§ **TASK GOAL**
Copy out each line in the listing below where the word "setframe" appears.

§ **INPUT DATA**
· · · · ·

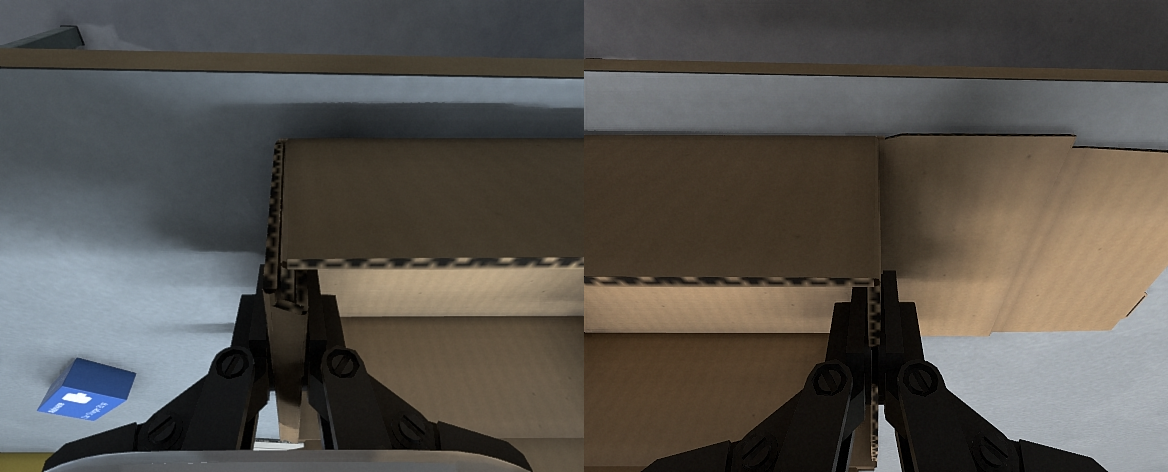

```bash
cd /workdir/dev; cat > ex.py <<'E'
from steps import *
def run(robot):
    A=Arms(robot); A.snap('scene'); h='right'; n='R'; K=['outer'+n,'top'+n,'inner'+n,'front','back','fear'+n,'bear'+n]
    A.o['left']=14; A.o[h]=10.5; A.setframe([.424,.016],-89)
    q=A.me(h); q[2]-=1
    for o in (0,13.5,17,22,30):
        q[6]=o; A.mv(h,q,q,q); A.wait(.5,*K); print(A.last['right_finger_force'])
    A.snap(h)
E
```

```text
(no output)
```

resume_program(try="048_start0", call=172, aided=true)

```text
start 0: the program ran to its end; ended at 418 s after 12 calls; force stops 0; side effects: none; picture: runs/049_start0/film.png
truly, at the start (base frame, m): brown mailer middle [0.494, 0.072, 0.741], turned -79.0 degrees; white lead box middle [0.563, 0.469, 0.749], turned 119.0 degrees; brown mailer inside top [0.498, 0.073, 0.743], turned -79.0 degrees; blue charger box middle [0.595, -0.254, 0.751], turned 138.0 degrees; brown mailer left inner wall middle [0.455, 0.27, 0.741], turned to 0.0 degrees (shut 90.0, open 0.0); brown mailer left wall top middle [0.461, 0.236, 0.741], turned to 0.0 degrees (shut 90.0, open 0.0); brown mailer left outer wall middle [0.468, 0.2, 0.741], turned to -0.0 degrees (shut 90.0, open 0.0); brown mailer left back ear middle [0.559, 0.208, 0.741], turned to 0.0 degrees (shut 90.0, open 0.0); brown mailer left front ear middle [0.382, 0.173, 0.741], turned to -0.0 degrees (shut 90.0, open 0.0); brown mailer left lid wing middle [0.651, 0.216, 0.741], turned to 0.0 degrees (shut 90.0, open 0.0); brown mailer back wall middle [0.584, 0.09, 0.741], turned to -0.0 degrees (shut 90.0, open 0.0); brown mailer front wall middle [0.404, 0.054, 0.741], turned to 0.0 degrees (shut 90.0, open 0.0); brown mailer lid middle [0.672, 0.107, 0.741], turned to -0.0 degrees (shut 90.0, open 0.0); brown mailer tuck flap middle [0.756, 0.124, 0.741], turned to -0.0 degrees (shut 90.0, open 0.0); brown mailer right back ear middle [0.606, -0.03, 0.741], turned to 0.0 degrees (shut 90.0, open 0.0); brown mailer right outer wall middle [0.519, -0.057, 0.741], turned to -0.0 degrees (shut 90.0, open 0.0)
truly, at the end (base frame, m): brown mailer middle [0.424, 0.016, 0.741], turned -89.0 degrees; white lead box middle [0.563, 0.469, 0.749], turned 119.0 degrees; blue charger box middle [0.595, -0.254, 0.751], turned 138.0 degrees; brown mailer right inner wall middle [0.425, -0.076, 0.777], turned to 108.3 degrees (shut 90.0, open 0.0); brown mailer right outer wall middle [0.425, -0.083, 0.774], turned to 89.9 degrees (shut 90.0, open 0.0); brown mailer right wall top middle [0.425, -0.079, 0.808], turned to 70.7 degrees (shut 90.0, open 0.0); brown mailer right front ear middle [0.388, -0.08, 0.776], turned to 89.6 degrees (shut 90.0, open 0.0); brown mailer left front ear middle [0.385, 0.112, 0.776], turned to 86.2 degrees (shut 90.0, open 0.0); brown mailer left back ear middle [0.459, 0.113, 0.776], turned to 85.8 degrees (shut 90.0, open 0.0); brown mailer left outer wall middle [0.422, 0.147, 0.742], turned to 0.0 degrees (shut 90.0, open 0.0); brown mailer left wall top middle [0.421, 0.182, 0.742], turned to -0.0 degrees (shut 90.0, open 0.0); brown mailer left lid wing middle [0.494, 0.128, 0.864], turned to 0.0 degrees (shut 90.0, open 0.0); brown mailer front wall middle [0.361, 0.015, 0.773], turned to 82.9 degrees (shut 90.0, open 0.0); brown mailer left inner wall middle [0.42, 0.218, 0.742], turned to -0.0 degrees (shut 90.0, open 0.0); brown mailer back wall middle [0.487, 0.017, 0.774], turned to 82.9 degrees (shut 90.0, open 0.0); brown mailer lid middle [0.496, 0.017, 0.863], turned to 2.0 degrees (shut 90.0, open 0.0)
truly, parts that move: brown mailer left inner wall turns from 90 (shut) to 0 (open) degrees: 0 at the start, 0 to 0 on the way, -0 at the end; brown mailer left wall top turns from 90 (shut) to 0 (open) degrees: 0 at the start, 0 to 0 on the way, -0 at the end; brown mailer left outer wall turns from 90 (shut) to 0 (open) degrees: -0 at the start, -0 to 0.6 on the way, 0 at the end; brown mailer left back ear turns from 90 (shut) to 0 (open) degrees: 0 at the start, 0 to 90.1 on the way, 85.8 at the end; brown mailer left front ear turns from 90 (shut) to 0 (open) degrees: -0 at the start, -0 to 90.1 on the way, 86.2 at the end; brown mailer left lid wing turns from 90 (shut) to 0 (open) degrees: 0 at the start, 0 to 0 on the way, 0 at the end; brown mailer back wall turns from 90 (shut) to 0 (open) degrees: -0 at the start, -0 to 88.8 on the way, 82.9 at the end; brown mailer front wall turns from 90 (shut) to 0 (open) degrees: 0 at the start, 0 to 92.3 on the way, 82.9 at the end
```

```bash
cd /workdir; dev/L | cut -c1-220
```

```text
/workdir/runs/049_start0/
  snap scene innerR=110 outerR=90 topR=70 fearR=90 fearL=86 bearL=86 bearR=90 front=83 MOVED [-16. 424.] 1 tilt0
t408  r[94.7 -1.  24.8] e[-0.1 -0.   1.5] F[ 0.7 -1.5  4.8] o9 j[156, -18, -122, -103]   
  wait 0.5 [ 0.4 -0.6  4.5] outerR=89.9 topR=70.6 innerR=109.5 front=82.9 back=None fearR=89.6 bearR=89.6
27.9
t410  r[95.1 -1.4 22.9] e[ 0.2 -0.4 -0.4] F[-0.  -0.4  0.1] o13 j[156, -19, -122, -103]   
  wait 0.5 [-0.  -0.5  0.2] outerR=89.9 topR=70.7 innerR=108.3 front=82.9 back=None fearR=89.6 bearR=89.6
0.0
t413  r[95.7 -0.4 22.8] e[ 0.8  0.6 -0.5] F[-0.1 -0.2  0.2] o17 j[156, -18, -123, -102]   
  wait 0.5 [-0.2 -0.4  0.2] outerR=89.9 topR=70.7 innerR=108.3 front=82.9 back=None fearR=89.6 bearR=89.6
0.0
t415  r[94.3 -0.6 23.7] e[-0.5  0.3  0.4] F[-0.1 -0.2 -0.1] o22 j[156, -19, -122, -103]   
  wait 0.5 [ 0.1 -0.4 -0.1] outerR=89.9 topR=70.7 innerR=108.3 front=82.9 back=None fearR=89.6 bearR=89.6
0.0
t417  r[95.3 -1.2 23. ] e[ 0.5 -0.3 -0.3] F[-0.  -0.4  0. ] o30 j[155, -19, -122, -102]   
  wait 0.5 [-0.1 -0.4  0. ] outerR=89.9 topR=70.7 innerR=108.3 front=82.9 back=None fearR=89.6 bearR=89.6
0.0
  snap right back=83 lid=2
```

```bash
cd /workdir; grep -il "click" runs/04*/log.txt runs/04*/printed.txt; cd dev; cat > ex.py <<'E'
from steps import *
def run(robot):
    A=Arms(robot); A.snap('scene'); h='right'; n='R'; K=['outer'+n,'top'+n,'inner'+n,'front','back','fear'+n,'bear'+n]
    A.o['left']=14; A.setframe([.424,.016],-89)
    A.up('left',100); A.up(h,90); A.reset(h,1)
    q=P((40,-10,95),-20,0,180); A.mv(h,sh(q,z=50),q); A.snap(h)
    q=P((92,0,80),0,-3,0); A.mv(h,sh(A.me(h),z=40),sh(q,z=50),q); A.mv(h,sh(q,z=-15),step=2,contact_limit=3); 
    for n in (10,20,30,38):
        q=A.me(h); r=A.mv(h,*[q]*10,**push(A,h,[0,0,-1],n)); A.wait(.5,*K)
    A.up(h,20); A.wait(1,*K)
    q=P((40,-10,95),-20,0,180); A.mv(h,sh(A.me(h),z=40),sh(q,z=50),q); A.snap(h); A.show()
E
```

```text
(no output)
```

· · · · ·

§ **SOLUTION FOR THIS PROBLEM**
    A.o['left']=14; A.o[h]=10.5; A.setframe([.424,.016],-89)
    A.o['left']=14; A.setframe([.424,.016],-89)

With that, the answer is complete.